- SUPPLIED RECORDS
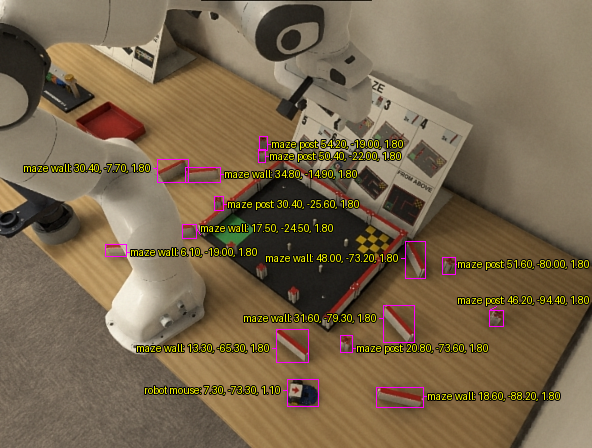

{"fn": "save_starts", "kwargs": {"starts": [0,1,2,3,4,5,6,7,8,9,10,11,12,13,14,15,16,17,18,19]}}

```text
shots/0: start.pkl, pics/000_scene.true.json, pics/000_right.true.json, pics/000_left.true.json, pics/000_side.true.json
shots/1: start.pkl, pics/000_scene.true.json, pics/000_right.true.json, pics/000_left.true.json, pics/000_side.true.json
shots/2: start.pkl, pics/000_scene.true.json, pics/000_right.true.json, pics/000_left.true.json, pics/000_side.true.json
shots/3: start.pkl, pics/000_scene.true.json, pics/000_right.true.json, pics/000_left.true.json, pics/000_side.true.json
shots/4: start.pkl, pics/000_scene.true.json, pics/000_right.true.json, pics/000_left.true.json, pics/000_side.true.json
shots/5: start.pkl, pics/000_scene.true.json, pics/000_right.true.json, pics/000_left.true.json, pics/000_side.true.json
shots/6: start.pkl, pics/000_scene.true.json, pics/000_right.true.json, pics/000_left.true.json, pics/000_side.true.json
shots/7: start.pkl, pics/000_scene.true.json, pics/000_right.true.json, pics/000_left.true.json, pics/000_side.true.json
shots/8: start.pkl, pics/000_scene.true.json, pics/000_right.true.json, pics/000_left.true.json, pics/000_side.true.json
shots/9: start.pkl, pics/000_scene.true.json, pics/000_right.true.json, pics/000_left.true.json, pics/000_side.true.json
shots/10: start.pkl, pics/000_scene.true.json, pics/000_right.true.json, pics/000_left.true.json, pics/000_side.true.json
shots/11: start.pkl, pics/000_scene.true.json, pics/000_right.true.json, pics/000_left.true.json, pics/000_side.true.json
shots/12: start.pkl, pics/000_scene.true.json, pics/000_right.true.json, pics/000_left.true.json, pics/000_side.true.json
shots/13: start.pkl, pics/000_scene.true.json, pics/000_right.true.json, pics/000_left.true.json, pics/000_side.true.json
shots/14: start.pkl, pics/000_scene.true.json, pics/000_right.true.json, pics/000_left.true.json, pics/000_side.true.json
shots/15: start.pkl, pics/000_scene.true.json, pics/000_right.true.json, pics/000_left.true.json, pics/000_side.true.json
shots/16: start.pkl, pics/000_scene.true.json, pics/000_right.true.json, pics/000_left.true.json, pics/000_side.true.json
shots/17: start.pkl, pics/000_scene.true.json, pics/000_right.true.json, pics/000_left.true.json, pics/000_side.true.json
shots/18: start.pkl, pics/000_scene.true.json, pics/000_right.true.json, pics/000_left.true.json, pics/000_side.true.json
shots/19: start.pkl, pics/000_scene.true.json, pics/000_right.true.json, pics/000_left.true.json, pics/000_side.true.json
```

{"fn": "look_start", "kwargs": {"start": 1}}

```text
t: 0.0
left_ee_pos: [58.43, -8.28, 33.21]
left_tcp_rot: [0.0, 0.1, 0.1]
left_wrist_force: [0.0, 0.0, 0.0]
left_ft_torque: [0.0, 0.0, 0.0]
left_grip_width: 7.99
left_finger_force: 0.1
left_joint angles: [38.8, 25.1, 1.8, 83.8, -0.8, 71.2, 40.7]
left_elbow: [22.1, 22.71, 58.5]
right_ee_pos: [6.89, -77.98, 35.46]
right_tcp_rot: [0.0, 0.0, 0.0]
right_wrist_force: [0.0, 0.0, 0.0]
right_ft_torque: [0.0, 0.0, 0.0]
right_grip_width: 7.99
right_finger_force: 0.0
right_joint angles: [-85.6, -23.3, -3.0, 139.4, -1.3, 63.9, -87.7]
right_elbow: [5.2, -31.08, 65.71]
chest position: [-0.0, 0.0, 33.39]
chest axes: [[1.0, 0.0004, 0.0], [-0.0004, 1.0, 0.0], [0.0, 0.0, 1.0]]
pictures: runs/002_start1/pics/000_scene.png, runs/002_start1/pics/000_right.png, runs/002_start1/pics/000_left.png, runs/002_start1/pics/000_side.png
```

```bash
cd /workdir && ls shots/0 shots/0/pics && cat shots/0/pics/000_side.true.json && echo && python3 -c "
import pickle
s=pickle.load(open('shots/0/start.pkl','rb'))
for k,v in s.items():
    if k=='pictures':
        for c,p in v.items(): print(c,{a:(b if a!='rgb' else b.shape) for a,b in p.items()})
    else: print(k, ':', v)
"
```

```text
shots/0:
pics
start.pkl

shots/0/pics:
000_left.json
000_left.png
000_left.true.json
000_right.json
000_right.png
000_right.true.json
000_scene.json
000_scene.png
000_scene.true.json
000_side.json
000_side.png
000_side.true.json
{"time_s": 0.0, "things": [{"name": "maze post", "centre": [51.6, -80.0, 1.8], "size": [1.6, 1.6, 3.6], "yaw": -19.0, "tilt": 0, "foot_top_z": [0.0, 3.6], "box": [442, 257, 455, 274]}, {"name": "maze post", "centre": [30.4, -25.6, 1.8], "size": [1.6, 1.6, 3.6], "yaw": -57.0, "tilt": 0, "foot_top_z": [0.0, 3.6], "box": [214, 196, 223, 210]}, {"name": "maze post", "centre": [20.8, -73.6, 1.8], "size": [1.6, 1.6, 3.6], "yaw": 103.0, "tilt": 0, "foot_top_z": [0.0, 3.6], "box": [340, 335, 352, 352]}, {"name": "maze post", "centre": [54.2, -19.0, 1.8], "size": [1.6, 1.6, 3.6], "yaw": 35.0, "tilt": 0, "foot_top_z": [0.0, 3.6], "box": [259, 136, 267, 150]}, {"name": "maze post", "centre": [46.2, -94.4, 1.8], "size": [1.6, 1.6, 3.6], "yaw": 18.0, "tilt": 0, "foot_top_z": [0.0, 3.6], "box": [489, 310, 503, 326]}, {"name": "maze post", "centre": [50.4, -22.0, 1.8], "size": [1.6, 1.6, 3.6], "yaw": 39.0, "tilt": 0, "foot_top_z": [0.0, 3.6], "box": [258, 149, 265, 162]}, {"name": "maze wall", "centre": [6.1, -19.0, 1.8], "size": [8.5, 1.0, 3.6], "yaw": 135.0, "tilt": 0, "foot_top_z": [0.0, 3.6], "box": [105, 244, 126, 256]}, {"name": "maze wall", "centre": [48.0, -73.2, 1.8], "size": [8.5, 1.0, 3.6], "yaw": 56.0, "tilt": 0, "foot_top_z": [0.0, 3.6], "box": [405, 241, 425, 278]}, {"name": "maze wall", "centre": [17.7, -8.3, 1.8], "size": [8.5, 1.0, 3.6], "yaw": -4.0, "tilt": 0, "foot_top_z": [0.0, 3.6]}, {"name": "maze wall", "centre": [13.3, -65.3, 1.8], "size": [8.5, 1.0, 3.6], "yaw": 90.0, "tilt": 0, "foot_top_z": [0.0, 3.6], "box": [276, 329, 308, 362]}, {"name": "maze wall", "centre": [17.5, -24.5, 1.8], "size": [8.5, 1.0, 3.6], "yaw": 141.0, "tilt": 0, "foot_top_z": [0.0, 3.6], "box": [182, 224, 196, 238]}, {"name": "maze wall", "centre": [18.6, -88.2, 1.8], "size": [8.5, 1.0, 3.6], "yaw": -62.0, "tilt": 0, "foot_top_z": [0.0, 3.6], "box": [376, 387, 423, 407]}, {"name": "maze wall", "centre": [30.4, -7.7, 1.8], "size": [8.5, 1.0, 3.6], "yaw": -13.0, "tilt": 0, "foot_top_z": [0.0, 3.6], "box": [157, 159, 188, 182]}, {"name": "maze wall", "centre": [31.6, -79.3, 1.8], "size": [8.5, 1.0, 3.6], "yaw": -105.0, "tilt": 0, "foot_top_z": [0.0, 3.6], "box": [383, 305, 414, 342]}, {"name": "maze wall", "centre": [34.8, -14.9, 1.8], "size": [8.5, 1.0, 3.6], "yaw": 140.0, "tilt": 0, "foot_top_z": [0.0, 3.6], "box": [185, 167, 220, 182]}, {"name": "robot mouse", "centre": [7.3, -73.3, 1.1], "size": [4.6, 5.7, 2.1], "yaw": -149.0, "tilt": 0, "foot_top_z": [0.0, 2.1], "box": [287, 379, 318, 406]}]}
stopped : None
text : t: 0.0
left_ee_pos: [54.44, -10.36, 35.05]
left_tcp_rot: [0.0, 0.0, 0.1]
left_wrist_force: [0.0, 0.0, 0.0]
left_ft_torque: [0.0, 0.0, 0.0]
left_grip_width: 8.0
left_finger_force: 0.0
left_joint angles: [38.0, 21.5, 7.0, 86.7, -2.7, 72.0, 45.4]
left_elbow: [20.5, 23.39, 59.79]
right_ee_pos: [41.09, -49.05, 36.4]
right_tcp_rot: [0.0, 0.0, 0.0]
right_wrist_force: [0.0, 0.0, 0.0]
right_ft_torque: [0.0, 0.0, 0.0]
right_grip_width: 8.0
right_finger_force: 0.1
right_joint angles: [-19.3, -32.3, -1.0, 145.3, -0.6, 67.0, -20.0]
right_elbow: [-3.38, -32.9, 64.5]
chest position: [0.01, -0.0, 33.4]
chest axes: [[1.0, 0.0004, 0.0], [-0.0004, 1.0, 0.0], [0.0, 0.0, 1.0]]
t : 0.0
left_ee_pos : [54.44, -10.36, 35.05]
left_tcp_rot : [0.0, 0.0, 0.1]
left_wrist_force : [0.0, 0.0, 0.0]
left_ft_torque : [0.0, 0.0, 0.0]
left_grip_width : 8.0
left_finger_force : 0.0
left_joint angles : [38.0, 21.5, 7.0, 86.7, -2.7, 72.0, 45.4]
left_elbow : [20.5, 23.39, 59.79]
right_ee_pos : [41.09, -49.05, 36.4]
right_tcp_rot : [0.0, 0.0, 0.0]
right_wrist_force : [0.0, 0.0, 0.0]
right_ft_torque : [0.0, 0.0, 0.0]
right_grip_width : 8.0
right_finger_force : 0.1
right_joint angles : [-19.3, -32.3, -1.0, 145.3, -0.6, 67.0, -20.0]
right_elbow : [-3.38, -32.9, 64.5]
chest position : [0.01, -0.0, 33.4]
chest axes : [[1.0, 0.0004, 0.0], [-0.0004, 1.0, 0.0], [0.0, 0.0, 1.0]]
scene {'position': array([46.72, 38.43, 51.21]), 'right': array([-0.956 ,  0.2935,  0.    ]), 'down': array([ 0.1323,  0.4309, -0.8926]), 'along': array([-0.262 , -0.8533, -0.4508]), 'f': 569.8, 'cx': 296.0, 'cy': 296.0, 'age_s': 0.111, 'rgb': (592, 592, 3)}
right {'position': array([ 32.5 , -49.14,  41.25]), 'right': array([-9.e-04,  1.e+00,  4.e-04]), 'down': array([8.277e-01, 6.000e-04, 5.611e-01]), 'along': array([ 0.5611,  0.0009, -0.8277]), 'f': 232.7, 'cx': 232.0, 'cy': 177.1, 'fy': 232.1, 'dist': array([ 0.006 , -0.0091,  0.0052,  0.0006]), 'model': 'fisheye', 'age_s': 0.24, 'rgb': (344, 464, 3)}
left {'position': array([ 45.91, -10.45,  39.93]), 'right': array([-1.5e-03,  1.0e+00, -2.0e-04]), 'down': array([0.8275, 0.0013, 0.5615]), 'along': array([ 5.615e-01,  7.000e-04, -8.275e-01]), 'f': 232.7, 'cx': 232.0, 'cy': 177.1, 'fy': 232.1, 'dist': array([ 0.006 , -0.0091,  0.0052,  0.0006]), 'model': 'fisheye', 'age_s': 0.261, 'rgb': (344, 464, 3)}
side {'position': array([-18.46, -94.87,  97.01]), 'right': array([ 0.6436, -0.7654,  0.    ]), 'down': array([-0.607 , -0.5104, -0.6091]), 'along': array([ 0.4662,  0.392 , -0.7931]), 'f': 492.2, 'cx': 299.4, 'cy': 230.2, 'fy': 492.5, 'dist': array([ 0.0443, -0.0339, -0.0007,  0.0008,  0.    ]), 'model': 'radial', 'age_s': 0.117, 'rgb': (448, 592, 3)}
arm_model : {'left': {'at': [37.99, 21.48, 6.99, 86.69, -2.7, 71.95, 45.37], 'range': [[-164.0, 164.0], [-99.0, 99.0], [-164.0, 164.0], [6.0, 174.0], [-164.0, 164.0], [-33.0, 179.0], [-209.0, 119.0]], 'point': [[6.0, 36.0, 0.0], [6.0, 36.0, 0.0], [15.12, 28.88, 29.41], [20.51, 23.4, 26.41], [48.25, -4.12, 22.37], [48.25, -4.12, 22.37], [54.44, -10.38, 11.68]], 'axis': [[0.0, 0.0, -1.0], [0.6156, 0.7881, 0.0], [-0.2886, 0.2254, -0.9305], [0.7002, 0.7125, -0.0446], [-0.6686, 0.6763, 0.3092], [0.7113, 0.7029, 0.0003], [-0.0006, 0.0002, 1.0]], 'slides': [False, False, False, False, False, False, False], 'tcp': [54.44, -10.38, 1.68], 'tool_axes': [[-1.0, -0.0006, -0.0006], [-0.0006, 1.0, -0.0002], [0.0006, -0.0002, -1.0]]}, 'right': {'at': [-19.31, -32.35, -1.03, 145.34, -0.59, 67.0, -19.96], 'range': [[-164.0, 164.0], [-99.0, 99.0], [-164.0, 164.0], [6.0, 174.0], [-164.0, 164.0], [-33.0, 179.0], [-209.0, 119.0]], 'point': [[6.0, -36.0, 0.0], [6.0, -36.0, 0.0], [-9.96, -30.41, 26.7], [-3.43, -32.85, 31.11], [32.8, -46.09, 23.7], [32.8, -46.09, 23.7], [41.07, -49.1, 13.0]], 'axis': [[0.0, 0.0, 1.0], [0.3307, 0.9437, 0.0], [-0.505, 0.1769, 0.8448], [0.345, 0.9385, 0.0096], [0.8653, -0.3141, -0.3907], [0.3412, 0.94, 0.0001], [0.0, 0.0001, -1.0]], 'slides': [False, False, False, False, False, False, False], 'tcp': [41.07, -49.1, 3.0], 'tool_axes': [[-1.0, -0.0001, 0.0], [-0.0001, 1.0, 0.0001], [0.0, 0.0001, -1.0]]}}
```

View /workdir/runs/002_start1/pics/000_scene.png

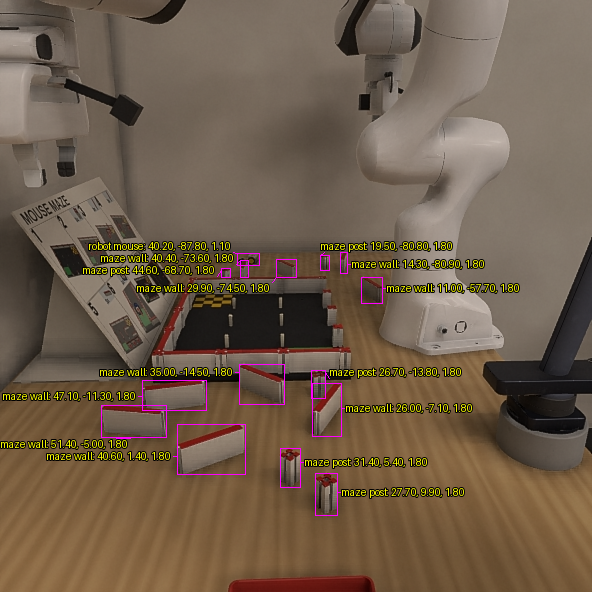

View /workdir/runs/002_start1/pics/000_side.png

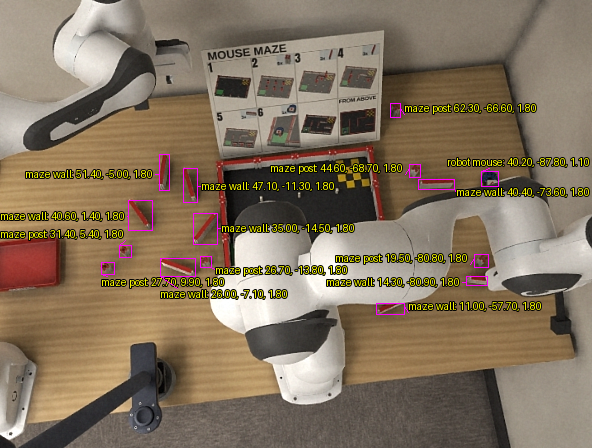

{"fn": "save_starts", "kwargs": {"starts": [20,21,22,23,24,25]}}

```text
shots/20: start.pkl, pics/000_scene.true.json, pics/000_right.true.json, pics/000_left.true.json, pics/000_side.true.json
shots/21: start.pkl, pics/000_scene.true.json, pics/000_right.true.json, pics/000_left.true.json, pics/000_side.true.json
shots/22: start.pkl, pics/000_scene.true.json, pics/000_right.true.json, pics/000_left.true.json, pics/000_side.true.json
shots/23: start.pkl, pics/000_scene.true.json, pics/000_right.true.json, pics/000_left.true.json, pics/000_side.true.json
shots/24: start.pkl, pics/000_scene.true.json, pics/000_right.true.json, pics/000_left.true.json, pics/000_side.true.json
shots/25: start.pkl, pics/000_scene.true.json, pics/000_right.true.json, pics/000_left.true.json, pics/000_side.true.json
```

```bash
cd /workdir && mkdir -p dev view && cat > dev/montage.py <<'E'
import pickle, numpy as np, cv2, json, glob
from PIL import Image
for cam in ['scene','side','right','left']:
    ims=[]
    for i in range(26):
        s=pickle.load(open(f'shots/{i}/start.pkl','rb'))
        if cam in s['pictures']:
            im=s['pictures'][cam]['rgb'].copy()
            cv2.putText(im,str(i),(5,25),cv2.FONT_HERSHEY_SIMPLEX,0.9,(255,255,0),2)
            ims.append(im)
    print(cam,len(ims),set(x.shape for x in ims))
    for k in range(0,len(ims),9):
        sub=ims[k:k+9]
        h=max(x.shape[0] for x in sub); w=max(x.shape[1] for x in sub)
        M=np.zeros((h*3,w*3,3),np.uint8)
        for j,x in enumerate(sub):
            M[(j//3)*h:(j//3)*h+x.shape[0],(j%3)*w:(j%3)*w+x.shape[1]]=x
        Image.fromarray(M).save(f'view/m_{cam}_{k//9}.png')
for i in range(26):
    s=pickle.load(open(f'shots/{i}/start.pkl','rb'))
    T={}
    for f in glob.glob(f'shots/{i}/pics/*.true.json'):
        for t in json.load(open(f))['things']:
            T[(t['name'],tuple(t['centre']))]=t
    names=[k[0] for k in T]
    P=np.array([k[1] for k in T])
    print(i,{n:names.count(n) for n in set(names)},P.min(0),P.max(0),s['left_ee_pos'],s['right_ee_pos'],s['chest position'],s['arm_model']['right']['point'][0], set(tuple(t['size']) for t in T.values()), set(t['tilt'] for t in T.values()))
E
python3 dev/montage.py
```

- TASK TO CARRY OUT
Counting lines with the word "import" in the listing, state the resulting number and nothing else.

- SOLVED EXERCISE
3